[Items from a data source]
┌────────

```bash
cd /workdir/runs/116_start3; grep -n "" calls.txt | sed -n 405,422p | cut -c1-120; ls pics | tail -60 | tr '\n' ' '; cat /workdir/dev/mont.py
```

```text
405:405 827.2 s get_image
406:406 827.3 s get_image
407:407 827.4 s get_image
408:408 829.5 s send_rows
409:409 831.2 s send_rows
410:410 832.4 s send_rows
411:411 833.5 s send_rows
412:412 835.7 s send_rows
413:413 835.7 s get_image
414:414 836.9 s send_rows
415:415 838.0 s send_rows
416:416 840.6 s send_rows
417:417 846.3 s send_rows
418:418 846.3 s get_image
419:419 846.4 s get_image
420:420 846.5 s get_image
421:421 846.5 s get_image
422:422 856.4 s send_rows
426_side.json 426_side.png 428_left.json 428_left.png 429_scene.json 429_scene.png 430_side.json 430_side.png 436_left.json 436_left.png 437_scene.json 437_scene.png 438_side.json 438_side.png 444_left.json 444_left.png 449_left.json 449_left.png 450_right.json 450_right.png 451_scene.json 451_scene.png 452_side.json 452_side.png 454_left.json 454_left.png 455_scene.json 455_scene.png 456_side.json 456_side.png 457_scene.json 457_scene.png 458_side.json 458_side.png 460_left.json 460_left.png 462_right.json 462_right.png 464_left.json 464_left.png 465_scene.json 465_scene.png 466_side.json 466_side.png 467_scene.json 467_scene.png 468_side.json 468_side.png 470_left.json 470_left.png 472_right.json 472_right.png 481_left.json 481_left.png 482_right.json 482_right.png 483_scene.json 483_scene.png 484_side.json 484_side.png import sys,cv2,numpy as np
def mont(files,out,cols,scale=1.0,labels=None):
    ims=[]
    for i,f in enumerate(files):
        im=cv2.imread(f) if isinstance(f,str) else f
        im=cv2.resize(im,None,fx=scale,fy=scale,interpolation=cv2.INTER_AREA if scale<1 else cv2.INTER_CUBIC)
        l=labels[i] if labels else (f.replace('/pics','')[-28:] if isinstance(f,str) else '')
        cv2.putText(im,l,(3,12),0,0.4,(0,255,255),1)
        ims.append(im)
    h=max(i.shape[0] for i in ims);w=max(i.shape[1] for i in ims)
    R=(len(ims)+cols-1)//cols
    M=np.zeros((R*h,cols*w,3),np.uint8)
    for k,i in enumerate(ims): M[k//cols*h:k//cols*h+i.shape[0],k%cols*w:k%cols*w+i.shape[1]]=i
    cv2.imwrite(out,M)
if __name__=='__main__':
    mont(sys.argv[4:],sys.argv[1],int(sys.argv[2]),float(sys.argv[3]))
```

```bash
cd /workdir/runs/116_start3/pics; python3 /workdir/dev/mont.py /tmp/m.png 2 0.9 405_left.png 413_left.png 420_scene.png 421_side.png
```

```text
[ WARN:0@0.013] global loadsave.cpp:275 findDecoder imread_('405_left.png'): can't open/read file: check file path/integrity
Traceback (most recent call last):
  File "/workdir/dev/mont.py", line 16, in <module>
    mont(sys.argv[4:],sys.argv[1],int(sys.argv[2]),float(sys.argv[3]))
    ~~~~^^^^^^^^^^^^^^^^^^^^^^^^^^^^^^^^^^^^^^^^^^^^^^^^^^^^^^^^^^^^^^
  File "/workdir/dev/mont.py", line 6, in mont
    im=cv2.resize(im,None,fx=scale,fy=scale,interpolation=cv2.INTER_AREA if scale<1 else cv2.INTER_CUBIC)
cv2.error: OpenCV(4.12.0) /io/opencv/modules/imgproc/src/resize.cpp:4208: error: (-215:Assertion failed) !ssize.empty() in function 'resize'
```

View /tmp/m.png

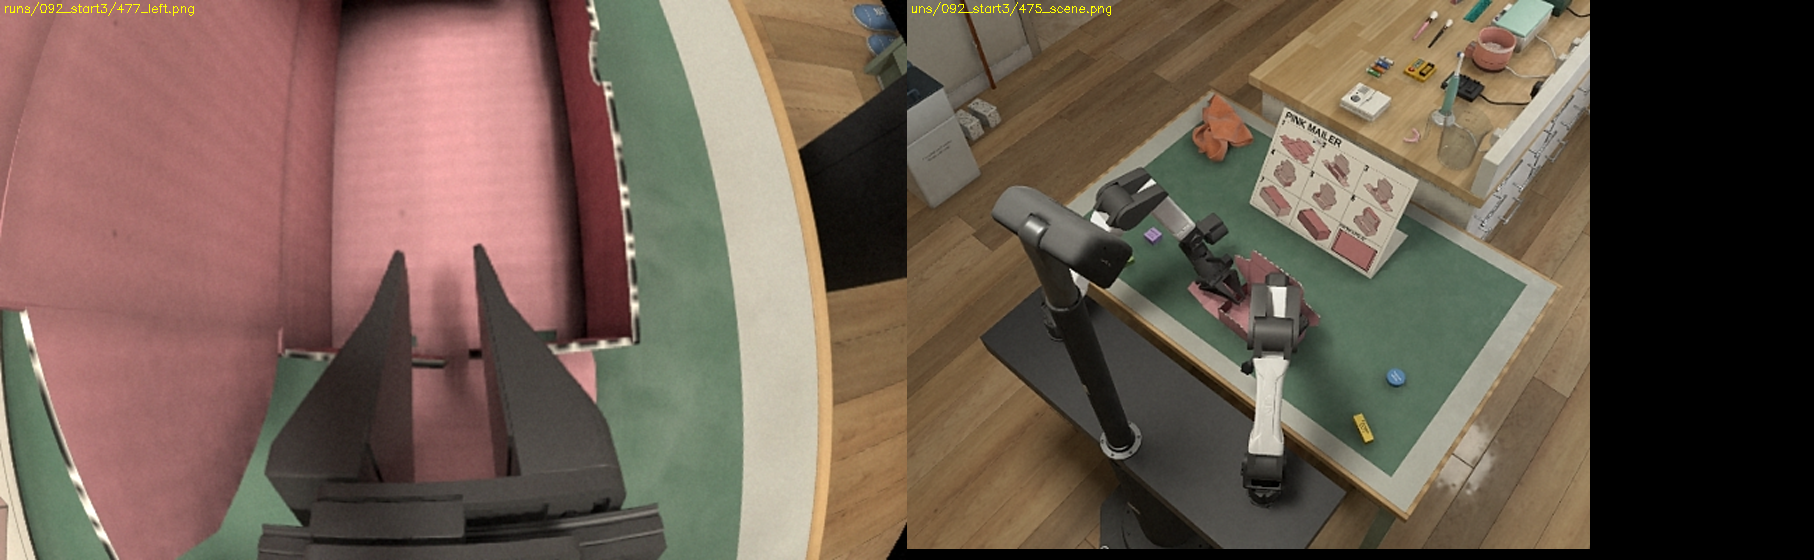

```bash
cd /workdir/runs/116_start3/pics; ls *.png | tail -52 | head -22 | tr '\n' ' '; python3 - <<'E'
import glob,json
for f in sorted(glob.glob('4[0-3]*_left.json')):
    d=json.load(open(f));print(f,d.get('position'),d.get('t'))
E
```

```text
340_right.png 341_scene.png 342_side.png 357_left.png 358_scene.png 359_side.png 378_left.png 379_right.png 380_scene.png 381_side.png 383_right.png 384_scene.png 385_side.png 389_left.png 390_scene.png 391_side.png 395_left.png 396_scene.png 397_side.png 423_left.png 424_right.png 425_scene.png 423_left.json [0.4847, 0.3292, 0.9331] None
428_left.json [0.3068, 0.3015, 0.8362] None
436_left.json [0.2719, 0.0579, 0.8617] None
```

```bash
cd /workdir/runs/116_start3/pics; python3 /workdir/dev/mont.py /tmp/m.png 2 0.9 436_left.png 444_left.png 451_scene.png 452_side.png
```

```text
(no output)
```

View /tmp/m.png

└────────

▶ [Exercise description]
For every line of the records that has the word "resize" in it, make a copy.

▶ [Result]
        im=cv2.resize(im,None,fx=scale,fy=scale,interpolation=cv2.INTER_AREA if scale<1 else cv2.INTER_CUBIC)
    im=cv2.resize(im,None,fx=scale,fy=scale,interpolation=cv2.INTER_AREA if scale<1 else cv2.INTER_CUBIC)
cv2.error: OpenCV(4.12.0) /io/opencv/modules/imgproc/src/resize.cpp:4208: error: (-215:Assertion failed) !ssize.empty() in function 'resize'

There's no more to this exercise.